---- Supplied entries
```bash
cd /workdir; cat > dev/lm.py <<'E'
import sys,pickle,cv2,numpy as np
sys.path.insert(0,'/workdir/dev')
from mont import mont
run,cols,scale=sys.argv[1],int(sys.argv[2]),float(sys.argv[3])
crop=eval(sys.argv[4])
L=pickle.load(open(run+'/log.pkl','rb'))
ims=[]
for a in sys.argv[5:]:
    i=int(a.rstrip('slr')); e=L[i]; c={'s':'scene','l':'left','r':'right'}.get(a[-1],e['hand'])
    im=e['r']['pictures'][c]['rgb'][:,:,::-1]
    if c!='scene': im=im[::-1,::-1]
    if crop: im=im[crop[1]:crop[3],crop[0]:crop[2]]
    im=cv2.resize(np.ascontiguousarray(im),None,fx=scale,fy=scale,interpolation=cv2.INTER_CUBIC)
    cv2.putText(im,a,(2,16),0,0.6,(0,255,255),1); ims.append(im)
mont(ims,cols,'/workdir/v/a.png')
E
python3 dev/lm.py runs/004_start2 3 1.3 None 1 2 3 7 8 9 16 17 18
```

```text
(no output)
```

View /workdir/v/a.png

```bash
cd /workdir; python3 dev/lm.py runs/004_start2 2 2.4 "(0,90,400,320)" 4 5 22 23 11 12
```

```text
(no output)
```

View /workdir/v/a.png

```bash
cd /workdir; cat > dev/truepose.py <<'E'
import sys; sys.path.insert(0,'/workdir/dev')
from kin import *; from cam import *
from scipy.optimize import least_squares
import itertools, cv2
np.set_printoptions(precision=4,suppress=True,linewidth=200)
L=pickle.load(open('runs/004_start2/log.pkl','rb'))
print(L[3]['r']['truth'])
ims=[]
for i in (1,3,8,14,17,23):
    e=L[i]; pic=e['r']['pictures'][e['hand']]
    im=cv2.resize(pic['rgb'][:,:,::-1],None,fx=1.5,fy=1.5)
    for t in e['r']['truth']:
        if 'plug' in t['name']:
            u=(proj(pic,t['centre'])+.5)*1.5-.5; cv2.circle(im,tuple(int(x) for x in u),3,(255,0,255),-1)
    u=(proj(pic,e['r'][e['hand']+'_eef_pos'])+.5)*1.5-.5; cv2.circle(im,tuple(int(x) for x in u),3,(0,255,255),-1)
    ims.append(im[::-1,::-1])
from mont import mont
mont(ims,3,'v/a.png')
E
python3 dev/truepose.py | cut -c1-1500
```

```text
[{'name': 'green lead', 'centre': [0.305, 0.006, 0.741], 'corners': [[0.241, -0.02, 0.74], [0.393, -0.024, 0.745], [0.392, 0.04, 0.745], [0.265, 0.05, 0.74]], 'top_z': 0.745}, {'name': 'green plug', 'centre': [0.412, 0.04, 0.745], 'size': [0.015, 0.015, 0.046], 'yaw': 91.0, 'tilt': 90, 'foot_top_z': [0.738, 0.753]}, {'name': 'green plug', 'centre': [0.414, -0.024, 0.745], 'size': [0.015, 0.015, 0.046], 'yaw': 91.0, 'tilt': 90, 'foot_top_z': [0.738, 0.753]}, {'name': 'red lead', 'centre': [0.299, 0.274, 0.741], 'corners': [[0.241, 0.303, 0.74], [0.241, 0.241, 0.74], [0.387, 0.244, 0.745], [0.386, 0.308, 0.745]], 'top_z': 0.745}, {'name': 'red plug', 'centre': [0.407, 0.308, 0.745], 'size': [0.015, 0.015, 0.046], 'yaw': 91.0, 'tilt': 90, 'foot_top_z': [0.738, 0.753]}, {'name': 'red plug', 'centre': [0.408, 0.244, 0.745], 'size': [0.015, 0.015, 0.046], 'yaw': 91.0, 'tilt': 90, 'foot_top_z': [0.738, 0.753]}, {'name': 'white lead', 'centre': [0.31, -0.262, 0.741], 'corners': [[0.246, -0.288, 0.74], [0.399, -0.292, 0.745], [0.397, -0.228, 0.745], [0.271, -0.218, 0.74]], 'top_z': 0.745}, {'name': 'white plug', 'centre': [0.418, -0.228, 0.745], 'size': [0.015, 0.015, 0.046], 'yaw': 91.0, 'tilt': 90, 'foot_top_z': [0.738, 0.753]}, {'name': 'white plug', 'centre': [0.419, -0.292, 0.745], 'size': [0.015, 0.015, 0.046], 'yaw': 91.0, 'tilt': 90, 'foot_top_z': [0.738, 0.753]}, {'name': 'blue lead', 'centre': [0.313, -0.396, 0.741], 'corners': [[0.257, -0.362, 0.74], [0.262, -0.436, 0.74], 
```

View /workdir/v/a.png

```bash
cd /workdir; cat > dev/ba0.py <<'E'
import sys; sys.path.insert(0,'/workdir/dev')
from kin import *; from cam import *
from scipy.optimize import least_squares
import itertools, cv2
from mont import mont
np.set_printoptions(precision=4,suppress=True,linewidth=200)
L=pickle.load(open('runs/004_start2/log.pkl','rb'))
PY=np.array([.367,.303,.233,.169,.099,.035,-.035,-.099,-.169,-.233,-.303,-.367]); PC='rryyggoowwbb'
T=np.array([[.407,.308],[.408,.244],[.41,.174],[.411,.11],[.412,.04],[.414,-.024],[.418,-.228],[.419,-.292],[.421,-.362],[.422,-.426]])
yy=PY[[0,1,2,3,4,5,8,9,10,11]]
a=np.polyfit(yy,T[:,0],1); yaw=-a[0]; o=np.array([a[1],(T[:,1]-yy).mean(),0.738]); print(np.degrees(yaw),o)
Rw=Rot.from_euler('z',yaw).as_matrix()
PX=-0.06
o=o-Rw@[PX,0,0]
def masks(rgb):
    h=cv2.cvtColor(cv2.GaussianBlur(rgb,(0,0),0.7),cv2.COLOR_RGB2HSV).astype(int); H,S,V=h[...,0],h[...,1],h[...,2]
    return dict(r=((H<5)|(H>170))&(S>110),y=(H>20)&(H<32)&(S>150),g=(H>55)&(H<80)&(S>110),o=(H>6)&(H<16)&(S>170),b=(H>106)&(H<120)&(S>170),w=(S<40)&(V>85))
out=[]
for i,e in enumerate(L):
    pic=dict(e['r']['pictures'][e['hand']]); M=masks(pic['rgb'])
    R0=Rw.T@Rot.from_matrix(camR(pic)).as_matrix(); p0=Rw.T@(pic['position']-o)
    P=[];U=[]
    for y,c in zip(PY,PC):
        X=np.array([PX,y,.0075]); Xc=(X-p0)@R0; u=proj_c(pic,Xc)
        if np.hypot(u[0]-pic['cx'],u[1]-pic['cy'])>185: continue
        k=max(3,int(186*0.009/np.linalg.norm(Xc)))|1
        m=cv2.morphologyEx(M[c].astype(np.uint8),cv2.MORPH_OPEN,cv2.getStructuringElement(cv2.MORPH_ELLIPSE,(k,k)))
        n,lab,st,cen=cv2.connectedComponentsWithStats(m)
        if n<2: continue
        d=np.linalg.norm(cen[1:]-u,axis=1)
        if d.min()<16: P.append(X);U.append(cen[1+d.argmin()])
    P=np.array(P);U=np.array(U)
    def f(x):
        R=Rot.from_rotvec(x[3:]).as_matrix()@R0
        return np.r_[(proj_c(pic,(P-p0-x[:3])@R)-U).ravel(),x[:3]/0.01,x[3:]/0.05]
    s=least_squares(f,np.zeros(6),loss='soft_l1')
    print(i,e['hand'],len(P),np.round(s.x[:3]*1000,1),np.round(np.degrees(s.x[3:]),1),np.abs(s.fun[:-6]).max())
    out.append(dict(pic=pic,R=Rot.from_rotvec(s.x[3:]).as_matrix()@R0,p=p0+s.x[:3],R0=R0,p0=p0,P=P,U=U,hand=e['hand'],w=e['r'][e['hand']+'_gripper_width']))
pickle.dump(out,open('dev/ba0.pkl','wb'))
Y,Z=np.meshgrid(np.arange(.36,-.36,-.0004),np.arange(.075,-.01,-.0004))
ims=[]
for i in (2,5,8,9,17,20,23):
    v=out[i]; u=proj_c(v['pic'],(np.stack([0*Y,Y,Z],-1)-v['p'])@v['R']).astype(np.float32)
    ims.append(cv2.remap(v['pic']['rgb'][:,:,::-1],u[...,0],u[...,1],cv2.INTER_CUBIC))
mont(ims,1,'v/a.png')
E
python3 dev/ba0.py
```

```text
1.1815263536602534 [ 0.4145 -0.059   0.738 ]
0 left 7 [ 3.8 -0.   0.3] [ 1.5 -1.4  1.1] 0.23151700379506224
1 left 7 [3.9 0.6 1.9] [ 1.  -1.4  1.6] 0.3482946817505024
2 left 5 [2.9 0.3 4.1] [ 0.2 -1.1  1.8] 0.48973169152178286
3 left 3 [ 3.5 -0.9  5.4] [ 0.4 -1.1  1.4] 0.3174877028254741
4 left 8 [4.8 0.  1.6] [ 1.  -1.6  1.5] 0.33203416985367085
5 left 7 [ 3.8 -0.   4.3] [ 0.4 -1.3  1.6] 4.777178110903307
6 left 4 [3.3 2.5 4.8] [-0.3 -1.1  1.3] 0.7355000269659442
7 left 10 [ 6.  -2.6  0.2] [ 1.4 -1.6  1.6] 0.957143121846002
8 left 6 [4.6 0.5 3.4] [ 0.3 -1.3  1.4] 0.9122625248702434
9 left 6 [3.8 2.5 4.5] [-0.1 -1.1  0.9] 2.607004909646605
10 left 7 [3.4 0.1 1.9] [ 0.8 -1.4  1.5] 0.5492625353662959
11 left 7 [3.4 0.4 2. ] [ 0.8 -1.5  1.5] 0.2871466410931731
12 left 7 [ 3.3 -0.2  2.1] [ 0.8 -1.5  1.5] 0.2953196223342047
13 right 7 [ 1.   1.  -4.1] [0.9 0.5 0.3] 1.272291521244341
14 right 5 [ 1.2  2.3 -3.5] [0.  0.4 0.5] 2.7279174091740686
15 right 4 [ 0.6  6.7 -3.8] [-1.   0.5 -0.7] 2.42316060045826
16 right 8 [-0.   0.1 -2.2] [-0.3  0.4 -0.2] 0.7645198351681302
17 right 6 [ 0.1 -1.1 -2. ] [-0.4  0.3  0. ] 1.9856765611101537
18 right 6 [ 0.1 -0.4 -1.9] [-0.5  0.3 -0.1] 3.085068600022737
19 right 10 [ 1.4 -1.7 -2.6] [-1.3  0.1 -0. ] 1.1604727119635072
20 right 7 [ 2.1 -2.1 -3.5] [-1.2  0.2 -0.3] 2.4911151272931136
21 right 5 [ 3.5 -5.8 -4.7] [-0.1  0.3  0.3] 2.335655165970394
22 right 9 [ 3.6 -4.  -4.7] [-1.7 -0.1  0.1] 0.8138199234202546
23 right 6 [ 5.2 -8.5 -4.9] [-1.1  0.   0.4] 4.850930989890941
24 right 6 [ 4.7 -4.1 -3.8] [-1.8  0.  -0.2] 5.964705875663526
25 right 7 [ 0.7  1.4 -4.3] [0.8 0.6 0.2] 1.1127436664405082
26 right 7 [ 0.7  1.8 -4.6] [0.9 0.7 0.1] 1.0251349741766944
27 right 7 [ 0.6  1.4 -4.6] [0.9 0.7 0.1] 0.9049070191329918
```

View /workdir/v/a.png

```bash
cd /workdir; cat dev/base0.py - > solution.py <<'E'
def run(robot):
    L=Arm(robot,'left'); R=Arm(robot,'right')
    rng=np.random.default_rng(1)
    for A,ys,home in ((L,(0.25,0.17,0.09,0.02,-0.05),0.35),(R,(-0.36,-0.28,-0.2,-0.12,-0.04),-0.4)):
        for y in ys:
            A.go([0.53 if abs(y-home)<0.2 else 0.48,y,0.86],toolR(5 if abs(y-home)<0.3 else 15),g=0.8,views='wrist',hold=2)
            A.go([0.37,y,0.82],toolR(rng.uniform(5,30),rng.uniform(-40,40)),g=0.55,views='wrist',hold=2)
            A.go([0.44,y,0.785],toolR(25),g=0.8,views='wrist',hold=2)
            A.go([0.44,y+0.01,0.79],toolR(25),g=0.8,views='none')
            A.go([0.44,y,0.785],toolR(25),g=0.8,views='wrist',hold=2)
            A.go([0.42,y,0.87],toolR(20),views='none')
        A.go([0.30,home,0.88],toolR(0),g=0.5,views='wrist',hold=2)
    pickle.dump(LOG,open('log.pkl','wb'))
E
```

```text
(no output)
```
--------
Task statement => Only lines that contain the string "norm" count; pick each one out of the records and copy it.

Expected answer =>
        k=max(3,int(186*0.009/np.linalg.norm(Xc)))|1
        d=np.linalg.norm(cen[1:]-u,axis=1)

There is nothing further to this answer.